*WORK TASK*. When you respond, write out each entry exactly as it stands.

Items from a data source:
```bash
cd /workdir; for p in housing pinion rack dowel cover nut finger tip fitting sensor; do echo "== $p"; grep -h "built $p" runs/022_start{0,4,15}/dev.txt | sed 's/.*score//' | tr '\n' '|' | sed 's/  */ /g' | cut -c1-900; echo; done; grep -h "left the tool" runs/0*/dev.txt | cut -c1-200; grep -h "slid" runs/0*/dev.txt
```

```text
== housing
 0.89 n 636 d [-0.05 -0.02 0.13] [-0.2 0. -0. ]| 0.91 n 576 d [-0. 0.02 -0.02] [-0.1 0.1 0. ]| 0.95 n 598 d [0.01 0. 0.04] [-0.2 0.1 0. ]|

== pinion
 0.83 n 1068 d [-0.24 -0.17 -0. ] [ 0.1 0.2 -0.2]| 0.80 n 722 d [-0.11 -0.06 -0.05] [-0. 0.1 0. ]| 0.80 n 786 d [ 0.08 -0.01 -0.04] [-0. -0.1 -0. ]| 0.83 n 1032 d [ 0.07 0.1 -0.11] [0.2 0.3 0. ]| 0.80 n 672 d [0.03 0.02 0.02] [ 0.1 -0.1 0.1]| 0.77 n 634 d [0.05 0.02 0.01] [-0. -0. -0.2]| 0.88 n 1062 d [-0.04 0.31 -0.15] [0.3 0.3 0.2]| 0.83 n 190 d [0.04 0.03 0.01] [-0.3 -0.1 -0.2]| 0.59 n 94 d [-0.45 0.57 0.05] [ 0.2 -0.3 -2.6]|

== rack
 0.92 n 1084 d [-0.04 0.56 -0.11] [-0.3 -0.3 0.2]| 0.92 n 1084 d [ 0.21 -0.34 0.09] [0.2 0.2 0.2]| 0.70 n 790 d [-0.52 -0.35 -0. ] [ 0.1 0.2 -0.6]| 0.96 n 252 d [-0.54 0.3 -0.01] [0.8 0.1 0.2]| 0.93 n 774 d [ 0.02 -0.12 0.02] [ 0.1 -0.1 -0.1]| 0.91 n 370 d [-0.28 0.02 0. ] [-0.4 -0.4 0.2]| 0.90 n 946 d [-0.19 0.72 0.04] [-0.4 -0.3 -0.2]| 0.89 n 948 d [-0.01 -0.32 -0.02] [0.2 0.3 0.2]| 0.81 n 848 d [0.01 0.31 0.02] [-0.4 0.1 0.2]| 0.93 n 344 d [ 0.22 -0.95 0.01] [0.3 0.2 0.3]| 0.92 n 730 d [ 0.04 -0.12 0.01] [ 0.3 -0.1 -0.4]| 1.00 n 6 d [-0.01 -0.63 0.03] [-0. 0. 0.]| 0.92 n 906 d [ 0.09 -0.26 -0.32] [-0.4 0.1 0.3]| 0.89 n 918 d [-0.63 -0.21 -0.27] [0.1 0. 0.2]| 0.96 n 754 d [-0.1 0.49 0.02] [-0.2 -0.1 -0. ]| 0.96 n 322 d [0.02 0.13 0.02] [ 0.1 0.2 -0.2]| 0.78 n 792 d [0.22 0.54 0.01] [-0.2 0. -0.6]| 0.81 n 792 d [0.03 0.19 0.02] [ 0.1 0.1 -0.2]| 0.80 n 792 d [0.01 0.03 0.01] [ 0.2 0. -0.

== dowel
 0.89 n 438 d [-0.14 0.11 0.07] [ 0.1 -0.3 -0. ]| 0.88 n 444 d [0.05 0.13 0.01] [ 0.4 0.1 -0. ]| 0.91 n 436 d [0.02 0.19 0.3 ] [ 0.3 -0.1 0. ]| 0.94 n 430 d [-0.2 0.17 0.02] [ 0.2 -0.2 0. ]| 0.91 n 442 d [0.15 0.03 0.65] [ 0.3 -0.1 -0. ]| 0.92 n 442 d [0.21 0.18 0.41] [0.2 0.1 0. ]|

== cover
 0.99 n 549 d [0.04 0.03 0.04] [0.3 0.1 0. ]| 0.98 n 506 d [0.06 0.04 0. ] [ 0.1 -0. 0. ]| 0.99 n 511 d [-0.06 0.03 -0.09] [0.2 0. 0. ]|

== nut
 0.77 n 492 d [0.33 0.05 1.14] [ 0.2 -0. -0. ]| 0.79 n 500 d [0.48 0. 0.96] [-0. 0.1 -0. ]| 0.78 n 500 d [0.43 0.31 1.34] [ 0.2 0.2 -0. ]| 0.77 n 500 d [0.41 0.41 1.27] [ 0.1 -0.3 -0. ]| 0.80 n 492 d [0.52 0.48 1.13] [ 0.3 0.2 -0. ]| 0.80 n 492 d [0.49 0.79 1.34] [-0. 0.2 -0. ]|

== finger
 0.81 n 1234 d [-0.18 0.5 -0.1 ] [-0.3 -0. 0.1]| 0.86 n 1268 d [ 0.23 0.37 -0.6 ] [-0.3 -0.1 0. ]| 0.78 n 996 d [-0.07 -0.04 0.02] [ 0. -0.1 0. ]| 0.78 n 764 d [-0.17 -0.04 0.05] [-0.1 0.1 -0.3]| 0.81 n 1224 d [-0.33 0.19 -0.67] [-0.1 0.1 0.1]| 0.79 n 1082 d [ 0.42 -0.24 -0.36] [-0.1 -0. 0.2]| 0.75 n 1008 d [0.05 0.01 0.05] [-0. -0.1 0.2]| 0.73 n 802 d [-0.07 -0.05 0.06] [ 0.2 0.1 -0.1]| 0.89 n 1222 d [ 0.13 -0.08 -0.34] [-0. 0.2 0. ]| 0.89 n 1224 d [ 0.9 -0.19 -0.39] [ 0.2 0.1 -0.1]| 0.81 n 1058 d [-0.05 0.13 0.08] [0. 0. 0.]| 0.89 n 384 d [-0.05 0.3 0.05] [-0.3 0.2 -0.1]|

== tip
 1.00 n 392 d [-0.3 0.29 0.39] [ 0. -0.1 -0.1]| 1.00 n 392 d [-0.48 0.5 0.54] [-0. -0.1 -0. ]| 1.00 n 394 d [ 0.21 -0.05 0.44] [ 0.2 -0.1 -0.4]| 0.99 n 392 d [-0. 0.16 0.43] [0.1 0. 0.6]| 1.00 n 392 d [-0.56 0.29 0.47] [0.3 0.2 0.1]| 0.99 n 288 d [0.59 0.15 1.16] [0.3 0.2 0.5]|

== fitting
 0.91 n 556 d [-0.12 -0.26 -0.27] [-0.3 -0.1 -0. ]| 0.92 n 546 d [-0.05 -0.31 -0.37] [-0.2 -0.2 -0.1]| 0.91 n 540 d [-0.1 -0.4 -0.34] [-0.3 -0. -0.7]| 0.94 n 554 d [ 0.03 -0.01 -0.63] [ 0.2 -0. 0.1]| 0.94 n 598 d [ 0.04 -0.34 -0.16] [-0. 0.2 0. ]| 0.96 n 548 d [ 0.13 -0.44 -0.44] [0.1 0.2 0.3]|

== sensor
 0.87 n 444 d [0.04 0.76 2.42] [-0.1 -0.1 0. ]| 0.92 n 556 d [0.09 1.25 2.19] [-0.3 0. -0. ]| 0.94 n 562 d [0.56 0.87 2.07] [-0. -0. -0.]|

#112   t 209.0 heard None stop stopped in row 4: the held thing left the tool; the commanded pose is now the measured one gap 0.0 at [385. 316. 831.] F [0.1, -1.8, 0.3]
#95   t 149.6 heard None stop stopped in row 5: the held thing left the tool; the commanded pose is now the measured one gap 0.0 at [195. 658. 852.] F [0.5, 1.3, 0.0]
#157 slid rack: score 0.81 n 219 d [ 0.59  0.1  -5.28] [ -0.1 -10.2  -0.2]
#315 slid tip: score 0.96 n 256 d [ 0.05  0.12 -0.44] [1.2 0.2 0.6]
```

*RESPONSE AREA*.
```bash
cd /workdir; for p in housing pinion rack dowel cover nut finger tip fitting sensor; do echo "== $p"; grep -h "built $p" runs/022_start{0,4,15}/dev.txt | sed 's/.*score//' | tr '\n' '|' | sed 's/  */ /g' | cut -c1-900; echo; done; grep -h "left the tool" runs/0*/dev.txt | cut -c1-200; grep -h "slid" runs/0*/dev.txt
```

```text
== housing
 0.89 n 636 d [-0.05 -0.02 0.13] [-0.2 0. -0. ]| 0.91 n 576 d [-0. 0.02 -0.02] [-0.1 0.1 0. ]| 0.95 n 598 d [0.01 0. 0.04] [-0.2 0.1 0. ]|

== pinion
 0.83 n 1068 d [-0.24 -0.17 -0. ] [ 0.1 0.2 -0.2]| 0.80 n 722 d [-0.11 -0.06 -0.05] [-0. 0.1 0. ]| 0.80 n 786 d [ 0.08 -0.01 -0.04] [-0. -0.1 -0. ]| 0.83 n 1032 d [ 0.07 0.1 -0.11] [0.2 0.3 0. ]| 0.80 n 672 d [0.03 0.02 0.02] [ 0.1 -0.1 0.1]| 0.77 n 634 d [0.05 0.02 0.01] [-0. -0. -0.2]| 0.88 n 1062 d [-0.04 0.31 -0.15] [0.3 0.3 0.2]| 0.83 n 190 d [0.04 0.03 0.01] [-0.3 -0.1 -0.2]| 0.59 n 94 d [-0.45 0.57 0.05] [ 0.2 -0.3 -2.6]|

== rack
 0.92 n 1084 d [-0.04 0.56 -0.11] [-0.3 -0.3 0.2]| 0.92 n 1084 d [ 0.21 -0.34 0.09] [0.2 0.2 0.2]| 0.70 n 790 d [-0.52 -0.35 -0. ] [ 0.1 0.2 -0.6]| 0.96 n 252 d [-0.54 0.3 -0.01] [0.8 0.1 0.2]| 0.93 n 774 d [ 0.02 -0.12 0.02] [ 0.1 -0.1 -0.1]| 0.91 n 370 d [-0.28 0.02 0. ] [-0.4 -0.4 0.2]| 0.90 n 946 d [-0.19 0.72 0.04] [-0.4 -0.3 -0.2]| 0.89 n 948 d [-0.01 -0.32 -0.02] [0.2 0.3 0.2]| 0.81 n 848 d [0.01 0.31 0.02] [-0.4 0.1 0.2]| 0.93 n 344 d [ 0.22 -0.95 0.01] [0.3 0.2 0.3]| 0.92 n 730 d [ 0.04 -0.12 0.01] [ 0.3 -0.1 -0.4]| 1.00 n 6 d [-0.01 -0.63 0.03] [-0. 0. 0.]| 0.92 n 906 d [ 0.09 -0.26 -0.32] [-0.4 0.1 0.3]| 0.89 n 918 d [-0.63 -0.21 -0.27] [0.1 0. 0.2]| 0.96 n 754 d [-0.1 0.49 0.02] [-0.2 -0.1 -0. ]| 0.96 n 322 d [0.02 0.13 0.02] [ 0.1 0.2 -0.2]| 0.78 n 792 d [0.22 0.54 0.01] [-0.2 0. -0.6]| 0.81 n 792 d [0.03 0.19 0.02] [ 0.1 0.1 -0.2]| 0.80 n 792 d [0.01 0.03 0.01] [ 0.2 0. -0.

== dowel
 0.89 n 438 d [-0.14 0.11 0.07] [ 0.1 -0.3 -0. ]| 0.88 n 444 d [0.05 0.13 0.01] [ 0.4 0.1 -0. ]| 0.91 n 436 d [0.02 0.19 0.3 ] [ 0.3 -0.1 0. ]| 0.94 n 430 d [-0.2 0.17 0.02] [ 0.2 -0.2 0. ]| 0.91 n 442 d [0.15 0.03 0.65] [ 0.3 -0.1 -0. ]| 0.92 n 442 d [0.21 0.18 0.41] [0.2 0.1 0. ]|

== cover
 0.99 n 549 d [0.04 0.03 0.04] [0.3 0.1 0. ]| 0.98 n 506 d [0.06 0.04 0. ] [ 0.1 -0. 0. ]| 0.99 n 511 d [-0.06 0.03 -0.09] [0.2 0. 0. ]|

== nut
 0.77 n 492 d [0.33 0.05 1.14] [ 0.2 -0. -0. ]| 0.79 n 500 d [0.48 0. 0.96] [-0. 0.1 -0. ]| 0.78 n 500 d [0.43 0.31 1.34] [ 0.2 0.2 -0. ]| 0.77 n 500 d [0.41 0.41 1.27] [ 0.1 -0.3 -0. ]| 0.80 n 492 d [0.52 0.48 1.13] [ 0.3 0.2 -0. ]| 0.80 n 492 d [0.49 0.79 1.34] [-0. 0.2 -0. ]|

== finger
 0.81 n 1234 d [-0.18 0.5 -0.1 ] [-0.3 -0. 0.1]| 0.86 n 1268 d [ 0.23 0.37 -0.6 ] [-0.3 -0.1 0. ]| 0.78 n 996 d [-0.07 -0.04 0.02] [ 0. -0.1 0. ]| 0.78 n 764 d [-0.17 -0.04 0.05] [-0.1 0.1 -0.3]| 0.81 n 1224 d [-0.33 0.19 -0.67] [-0.1 0.1 0.1]| 0.79 n 1082 d [ 0.42 -0.24 -0.36] [-0.1 -0. 0.2]| 0.75 n 1008 d [0.05 0.01 0.05] [-0. -0.1 0.2]| 0.73 n 802 d [-0.07 -0.05 0.06] [ 0.2 0.1 -0.1]| 0.89 n 1222 d [ 0.13 -0.08 -0.34] [-0. 0.2 0. ]| 0.89 n 1224 d [ 0.9 -0.19 -0.39] [ 0.2 0.1 -0.1]| 0.81 n 1058 d [-0.05 0.13 0.08] [0. 0. 0.]| 0.89 n 384 d [-0.05 0.3 0.05] [-0.3 0.2 -0.1]|

== tip
 1.00 n 392 d [-0.3 0.29 0.39] [ 0. -0.1 -0.1]| 1.00 n 392 d [-0.48 0.5 0.54] [-0. -0.1 -0. ]| 1.00 n 394 d [ 0.21 -0.05 0.44] [ 0.2 -0.1 -0.4]| 0.99 n 392 d [-0. 0.16 0.43] [0.1 0. 0.6]| 1.00 n 392 d [-0.56 0.29 0.47] [0.3 0.2 0.1]| 0.99 n 288 d [0.59 0.15 1.16] [0.3 0.2 0.5]|

== fitting
 0.91 n 556 d [-0.12 -0.26 -0.27] [-0.3 -0.1 -0. ]| 0.92 n 546 d [-0.05 -0.31 -0.37] [-0.2 -0.2 -0.1]| 0.91 n 540 d [-0.1 -0.4 -0.34] [-0.3 -0. -0.7]| 0.94 n 554 d [ 0.03 -0.01 -0.63] [ 0.2 -0. 0.1]| 0.94 n 598 d [ 0.04 -0.34 -0.16] [-0. 0.2 0. ]| 0.96 n 548 d [ 0.13 -0.44 -0.44] [0.1 0.2 0.3]|

== sensor
 0.87 n 444 d [0.04 0.76 2.42] [-0.1 -0.1 0. ]| 0.92 n 556 d [0.09 1.25 2.19] [-0.3 0. -0. ]| 0.94 n 562 d [0.56 0.87 2.07] [-0. -0. -0.]|

#112   t 209.0 heard None stop stopped in row 4: the held thing left the tool; the commanded pose is now the measured one gap 0.0 at [385. 316. 831.] F [0.1, -1.8, 0.3]
#95   t 149.6 heard None stop stopped in row 5: the held thing left the tool; the commanded pose is now the measured one gap 0.0 at [195. 658. 852.] F [0.5, 1.3, 0.0]
#157 slid rack: score 0.81 n 219 d [ 0.59  0.1  -5.28] [ -0.1 -10.2  -0.2]
#315 slid tip: score 0.96 n 256 d [ 0.05  0.12 -0.44] [1.2 0.2 0.6]
```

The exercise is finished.